Hong Kong has moved in the opposite direction. As democratic freedoms withered under the thumb of Beijing, the police force in the territory began several years ago to adopt the goose-stepping style practiced on the Chinese mainland, abandoning the bent-kneed marching drills of the British colonial era.

For some Taiwanese, goose-stepping evokes the era of martial law that held sway over the island for nearly four decades under Chiang Kai-shek and his political party, the Kuomintang, or KMT.

In 2003, under Democratic Progressive Party President Chen Shui-bian, goose-stepping was officially dropped from military training. Cadets learned instead to simply march in unison.

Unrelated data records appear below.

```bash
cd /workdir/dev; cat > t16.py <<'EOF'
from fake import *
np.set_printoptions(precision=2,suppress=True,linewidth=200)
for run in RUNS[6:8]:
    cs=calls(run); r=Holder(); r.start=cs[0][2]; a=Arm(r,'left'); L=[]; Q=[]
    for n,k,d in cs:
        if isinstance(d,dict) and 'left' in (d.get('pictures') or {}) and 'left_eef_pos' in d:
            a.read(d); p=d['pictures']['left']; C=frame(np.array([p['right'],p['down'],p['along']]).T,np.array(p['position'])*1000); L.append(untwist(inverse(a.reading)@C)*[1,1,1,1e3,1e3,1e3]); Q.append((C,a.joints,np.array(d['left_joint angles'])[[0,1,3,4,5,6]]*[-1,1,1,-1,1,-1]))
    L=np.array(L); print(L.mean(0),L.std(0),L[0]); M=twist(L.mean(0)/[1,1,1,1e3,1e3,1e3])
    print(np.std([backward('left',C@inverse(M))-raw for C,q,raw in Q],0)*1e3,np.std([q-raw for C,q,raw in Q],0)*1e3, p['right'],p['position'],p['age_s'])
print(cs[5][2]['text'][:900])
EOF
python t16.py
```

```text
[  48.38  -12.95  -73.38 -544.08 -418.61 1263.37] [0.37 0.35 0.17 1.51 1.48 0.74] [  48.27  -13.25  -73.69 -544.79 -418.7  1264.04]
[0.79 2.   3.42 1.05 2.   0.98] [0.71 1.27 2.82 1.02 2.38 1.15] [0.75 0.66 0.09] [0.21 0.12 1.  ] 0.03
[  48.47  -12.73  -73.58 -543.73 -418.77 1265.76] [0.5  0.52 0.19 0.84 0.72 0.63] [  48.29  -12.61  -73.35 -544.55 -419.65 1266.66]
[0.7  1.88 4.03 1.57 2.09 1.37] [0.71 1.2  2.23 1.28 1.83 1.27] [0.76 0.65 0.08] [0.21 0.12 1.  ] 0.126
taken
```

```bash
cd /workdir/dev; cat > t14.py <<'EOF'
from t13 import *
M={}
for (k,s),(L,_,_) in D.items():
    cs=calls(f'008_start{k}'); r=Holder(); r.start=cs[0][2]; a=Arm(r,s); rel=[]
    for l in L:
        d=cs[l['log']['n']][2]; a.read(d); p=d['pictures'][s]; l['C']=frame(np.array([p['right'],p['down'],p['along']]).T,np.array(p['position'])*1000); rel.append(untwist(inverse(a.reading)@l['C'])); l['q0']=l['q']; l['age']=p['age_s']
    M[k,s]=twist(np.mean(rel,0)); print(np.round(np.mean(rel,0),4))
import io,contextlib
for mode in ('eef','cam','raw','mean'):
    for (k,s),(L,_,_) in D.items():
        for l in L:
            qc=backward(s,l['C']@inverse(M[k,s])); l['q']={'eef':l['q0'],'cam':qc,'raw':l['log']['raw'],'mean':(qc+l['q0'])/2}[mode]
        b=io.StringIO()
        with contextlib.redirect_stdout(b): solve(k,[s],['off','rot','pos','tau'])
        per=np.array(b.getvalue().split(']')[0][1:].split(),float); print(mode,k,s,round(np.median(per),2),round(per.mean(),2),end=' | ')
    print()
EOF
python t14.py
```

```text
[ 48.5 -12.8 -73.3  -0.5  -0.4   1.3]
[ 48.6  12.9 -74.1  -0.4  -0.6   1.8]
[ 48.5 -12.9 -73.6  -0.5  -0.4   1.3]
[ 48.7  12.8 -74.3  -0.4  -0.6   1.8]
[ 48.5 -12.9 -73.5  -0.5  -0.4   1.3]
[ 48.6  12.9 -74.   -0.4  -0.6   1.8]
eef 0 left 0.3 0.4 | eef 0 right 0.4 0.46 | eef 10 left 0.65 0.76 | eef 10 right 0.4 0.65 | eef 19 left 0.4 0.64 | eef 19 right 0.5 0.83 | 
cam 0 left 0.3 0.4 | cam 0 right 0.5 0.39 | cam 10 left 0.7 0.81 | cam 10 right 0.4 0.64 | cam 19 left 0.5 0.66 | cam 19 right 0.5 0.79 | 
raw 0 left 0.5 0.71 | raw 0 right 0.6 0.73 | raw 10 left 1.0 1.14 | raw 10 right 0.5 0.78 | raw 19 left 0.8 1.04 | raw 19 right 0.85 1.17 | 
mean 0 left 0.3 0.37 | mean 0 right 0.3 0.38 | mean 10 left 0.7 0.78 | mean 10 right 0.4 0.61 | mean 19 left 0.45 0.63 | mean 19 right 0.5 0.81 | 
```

But the goose step wasn’t completely stamped out. In the years that followed, the practice had its ups and downs. In 2016, Ho Chi-sheng pulled together about 500 veterans in a goose-step parade in front of the office of the newly inaugurated DPP president. The demonstration, he said, was sparked by a video circulating on social media showing cadets marching sloppily.

Ho wanted to create a display recalling Taiwan’s big National Day military parades of the 1980s. “This was the feeling of glory—our moment to shine,” the military veteran, now a human-resources manager, said.

In 2023, Koo’s predecessor Chiu Kuo-cheng, a Whampoa alum, brought goose-stepping veterans back into the academy’s annual parade.

It wasn’t unexpected that Koo, the first civilian to head the Defense Ministry in over a decade, would once again give goose steppers the boot. A former lawyer, Koo once led a government body responsible for addressing the injustices of the KMT’s authoritarian past.

Shortly after taking the defense post, Koo told lawmakers that if “it doesn’t align with the core purpose of combat training, we’ll get rid of it.”

For Fan Tien-pei, a 60-year-old Whampoa alum who often leads training sessions under the Taipei overpass, synchronized goose-stepping and bayonet drills are the route to physical and mental fitness.

“Without this kind of display,” said Fan, “you just can’t picture a unit being ready for battle.”

“ ‘That’s so dumb,’ ” former cadet Chen Yuan-te, 26, said a comrade once told him about goose-stepping. Chen is too young to have learned the march, but said he’d probably feel it was silly, too, if he had to do it.